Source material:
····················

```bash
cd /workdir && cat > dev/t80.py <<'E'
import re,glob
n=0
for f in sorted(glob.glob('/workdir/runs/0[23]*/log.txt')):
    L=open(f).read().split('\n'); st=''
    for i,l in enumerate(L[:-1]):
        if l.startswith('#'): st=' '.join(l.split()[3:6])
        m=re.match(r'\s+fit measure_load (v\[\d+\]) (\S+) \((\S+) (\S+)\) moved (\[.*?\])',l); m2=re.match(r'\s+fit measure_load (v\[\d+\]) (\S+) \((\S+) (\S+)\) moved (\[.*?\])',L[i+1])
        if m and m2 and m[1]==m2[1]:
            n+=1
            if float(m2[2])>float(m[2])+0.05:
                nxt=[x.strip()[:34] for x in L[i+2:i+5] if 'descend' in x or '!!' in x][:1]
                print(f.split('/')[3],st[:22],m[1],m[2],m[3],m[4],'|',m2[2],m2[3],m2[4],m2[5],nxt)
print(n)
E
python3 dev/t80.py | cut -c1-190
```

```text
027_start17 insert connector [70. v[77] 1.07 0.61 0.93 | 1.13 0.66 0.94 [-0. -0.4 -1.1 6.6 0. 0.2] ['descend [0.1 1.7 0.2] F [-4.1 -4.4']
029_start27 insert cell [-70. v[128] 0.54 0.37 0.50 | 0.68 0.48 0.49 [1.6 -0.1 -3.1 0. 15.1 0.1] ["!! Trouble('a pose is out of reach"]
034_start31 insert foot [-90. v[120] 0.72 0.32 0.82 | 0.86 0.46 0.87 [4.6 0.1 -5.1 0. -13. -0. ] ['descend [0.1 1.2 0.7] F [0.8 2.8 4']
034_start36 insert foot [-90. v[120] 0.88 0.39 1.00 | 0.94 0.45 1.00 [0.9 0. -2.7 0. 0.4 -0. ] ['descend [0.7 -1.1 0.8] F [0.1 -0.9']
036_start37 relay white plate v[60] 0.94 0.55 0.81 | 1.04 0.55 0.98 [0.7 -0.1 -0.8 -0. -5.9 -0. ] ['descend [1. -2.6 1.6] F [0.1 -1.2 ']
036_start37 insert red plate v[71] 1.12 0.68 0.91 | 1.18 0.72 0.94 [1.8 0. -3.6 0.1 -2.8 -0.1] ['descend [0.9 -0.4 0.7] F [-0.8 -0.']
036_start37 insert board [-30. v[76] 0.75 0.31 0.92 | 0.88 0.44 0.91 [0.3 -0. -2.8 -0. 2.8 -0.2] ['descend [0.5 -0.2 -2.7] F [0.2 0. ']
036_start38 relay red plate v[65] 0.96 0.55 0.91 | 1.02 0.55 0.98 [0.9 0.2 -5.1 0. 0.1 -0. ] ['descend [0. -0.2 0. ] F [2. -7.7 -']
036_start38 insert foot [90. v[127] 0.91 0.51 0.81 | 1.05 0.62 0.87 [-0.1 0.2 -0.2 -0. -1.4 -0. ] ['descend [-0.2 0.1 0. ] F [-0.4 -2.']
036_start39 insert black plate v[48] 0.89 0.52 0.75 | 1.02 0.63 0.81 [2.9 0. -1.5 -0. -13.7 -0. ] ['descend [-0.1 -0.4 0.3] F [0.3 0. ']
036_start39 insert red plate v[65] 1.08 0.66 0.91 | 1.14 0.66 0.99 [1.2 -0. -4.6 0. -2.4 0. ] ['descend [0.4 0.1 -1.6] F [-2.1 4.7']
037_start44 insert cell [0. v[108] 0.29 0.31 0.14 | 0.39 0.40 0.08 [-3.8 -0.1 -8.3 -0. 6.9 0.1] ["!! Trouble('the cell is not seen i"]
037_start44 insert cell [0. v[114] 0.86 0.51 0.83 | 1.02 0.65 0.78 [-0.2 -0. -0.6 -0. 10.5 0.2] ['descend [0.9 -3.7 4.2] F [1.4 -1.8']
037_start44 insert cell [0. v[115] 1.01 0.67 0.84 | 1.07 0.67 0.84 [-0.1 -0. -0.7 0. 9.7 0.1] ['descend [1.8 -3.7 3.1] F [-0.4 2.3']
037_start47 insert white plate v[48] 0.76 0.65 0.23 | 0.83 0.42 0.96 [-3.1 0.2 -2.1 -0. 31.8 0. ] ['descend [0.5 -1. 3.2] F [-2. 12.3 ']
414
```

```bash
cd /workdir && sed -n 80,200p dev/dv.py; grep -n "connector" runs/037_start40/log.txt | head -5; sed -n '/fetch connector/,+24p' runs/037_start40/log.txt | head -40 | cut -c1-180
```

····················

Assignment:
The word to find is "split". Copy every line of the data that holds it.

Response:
    L=open(f).read().split('\n'); st=''
        if l.startswith('#'): st=' '.join(l.split()[3:6])
                print(f.split('/')[3],st[:22],m[1],m[2],m[3],m[4],'|',m2[2],m2[3],m2[4],m2[5],nxt)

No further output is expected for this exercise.